Résidence fermée

[Source : nice-provence.info]

Par Michel Lebon

Les Français se barricadent. Quand les frontières tombent et ne protègent plus, quand la police baisse les bras, les habitants se confinent entre des murs d’enceinte. Le Vivre-Ensemble est une chimère.

Témoignage de Gersende B.

Tous les matins, je vais faire une heure de marche sportive pour démarrer la journée. En ce moment, je suis à Uzès, encore pour quelques jours et en faisant mon grand tour matinal de la ville, bien en dehors du centre historique, j’ai remarqué la prolifération de « gated communities »(([1]Cette expression nous vient d’Outre-Atlantique où ce mode d’habitat est très répandu.« Gated communities» est souvent traduit par quartier résidentiel fermé. Une résidence fermée se présente sous la forme d’un regroupement de demeures, entouré par un mur ou un grillage et disposant d’équipements de protection — vidéosurveillance, gardiennage — qui l’isolent du tissu urbain environnant. Notre illustration à la une est la maquette d’un projet immobilier Kaufman&Broad à Six-Fours-les-Plages.)). J’en ai dénombré une bonne dizaine, ce qui est beaucoup pour une petite ville de 8 000 habitants. Et il y en a encore au moins deux autres en projet.
Je m’interroge.

Pourquoi aller s’enfermer dans ce genre de complexes quand l’insécurité ne le justifie absolument pas. Uzès est très tranquille. Ce ne sont pas les très riches qui vont se cloîtrer là-dedans, ils ont des grandes propriétés dissimulées dans des parcs de plusieurs hectares ou des hôtels particuliers dans le centre historique. C’est plutôt la classe moyenne supérieure qui prise ce genre de prison choisie, calquée sur le modèle de la banlieue proprette à l’américaine. Je parle de prison parce que tu ne peux pas y inviter qui tu veux à l’improviste, tes enfants n’ont pas le droit d’y jouer dehors parce que ce sont des nuisances sonores, tu ne peux même pas repeindre tes volets de la couleur que tu veux ou planter un arbuste dans ton jardin car contraire au règlement intérieur. On me dit que les « gated communities » prolifèrent aussi sur la Côte d’Azur(([2] La ville de Marseille est pionnière en la matière. En 2015 elle comptait déjà 1 500 résidences fermées.)) ou dans le Luberon voisin.

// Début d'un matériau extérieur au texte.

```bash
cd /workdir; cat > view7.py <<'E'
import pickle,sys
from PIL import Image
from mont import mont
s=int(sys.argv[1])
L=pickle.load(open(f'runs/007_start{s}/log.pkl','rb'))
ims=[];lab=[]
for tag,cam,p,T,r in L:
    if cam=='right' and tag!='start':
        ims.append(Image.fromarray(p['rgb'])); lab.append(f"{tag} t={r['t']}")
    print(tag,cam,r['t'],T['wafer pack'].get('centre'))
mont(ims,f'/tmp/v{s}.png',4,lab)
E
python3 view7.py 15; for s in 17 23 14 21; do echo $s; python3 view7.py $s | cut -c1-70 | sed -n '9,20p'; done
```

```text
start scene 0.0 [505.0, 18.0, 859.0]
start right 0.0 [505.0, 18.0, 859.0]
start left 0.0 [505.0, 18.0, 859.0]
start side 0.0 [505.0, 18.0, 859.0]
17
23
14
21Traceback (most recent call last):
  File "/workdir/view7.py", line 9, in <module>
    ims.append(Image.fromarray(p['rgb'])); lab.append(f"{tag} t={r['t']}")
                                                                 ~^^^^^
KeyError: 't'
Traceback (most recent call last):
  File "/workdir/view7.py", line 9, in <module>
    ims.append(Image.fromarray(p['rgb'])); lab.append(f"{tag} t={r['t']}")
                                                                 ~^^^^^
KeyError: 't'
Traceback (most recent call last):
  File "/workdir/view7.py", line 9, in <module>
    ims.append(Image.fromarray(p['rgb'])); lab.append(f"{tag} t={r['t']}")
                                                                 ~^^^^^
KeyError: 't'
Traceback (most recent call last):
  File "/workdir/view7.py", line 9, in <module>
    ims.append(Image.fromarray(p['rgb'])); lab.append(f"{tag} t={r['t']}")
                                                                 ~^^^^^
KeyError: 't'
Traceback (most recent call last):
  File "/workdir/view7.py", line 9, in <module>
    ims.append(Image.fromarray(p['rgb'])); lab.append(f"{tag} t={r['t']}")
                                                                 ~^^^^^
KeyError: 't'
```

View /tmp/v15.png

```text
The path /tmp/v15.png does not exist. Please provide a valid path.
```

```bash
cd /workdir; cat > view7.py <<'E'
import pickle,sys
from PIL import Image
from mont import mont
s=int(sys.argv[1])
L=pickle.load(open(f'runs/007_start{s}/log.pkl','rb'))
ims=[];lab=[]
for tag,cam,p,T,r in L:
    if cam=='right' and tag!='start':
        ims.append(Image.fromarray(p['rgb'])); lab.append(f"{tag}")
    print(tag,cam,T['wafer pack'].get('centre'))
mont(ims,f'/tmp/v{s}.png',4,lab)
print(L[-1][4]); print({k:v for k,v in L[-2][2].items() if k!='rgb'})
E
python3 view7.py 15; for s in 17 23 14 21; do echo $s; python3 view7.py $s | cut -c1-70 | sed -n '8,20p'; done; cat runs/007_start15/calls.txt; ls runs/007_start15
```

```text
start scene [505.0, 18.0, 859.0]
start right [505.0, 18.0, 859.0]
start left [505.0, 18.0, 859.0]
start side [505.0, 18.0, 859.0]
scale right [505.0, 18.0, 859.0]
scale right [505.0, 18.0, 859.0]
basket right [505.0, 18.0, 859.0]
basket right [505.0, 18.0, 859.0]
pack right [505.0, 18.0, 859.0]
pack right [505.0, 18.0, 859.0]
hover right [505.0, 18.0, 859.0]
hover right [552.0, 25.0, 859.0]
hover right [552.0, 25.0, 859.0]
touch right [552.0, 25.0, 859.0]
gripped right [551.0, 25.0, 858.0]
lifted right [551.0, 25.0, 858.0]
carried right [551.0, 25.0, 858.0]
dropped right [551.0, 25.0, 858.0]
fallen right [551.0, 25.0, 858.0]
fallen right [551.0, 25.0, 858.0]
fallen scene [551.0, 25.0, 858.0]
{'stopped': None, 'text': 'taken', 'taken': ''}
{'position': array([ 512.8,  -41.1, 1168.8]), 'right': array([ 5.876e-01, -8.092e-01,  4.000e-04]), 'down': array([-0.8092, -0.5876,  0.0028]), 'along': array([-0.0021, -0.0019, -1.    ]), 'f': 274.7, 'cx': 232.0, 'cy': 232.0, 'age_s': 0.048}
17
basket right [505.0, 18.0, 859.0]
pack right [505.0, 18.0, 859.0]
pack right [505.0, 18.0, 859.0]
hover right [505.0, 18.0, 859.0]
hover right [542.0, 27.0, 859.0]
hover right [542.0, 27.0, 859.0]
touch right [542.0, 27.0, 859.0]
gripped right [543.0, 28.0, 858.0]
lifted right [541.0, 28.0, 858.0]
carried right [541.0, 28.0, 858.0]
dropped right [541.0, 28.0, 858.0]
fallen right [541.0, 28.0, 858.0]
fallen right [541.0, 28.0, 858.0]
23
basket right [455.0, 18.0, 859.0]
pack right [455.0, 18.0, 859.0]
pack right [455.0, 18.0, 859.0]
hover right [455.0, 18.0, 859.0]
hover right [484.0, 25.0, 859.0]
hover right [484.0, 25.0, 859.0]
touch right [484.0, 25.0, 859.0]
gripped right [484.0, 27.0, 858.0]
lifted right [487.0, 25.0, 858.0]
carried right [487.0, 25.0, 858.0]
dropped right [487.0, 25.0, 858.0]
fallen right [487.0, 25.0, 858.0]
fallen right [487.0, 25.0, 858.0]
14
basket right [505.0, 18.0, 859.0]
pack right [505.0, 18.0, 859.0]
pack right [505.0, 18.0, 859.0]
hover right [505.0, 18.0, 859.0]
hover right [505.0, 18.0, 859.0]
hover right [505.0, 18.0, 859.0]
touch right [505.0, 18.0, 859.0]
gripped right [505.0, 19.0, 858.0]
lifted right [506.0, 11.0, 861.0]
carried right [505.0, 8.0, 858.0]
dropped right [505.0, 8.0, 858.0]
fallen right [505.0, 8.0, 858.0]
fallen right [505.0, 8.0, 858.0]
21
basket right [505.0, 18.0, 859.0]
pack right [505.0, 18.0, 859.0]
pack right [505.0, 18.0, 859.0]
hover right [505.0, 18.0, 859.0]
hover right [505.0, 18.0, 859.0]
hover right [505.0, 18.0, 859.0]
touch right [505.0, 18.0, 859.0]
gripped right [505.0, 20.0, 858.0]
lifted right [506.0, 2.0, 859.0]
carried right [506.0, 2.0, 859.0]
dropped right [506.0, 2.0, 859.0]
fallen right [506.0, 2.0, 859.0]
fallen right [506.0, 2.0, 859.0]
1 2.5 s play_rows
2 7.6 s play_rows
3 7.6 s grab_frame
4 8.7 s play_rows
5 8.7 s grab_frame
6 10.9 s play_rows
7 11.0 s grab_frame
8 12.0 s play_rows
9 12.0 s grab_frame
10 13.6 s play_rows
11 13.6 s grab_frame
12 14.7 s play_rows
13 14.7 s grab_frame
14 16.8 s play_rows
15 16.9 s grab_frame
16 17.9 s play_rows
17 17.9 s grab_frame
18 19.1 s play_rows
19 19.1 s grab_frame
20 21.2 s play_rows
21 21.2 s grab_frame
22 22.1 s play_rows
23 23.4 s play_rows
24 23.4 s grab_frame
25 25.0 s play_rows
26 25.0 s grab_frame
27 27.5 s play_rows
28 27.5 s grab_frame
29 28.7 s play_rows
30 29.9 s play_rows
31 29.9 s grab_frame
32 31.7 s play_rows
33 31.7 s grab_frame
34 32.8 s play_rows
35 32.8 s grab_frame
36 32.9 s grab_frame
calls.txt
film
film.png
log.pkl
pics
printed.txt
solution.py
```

On assiste donc aussi dans les petites villes et les villages à la même sécession de la bourgeoisie aisée que l’on observe déjà dans les grands centres urbains, où la bourgeoisie s’accapare les centres-ville en reléguant les pauvres et les petites classes moyennes en voie de paupérisation accélérée de plus en plus loin. Phénomène qui va s’aggraver en ville avec les mesures climatiques prévues d’interdiction des voitures et la déshérence des transports en commun.

On avance de plus en plus vers une dystopie cyberpunk avec des ghettos riches ultra sécurisés à coup de drones, de caméras, voire de passes biométriques (le dispositif de sécurité des JO à Paris en sera l’expérimentation avant sa généralisation à tous les grands centres urbains), isolés de marges de plus en plus paupérisées, où l’on survivra de petits trafics et de débrouille, avec des écoles de merde et des hôpitaux en ruine et où de temps en temps, on enverra la police réprimer très durement des émeutes de la faim…

Les résidences fermées fleurissent en France, comme dans le reste de ce monde que la « mondialisation heureuse » ne protège pas.

Déjà en 2007, la résistance s’organisait

Les copropriétés qui ne peuvent pas de transformer en Résidence fermée, se dotent de portails avec digicode et caméras de contrôle.

Gated communities aux États-Unis, condominio au Brésil. Même en Chine pour les plus riches des communistes… C’est une tendance générale mondiale et la France est juste en retard sur ce phénomène général de repli communautaire. Mais grâce à Macron, nous rattrapons notre retard.

De « belles » images sont visibles sur le site de National Geographic.

Beaucoup de films d’anticipation traitent de ce sujet : une communauté d’ultra riches qui vivent en vase clos. Tout autour, c’est un bidonville géant. Postes de cerbères, vigiles à berger allemand, barrières, murs d’enceinte surveillés par vidéo. Les miradors se font discrets, mais ils sont souvent là. Il ne manque qu’un no man’s land avec mines et pièges à loups. À l’intérieur : club house, tennis, piscine, golf, aire de jeux, souvent une supérette, un cabinet médical, un kiosque, un héliport pour les plus belles résidences. Tout pour vivre entre soi en autarcie.

À chaque fois qu’on nous serine avec le « Vivre-Ensemble », une nouvelle résidence fermée sort de terre.

Chacun chez soi et les moutons seront bien gardés.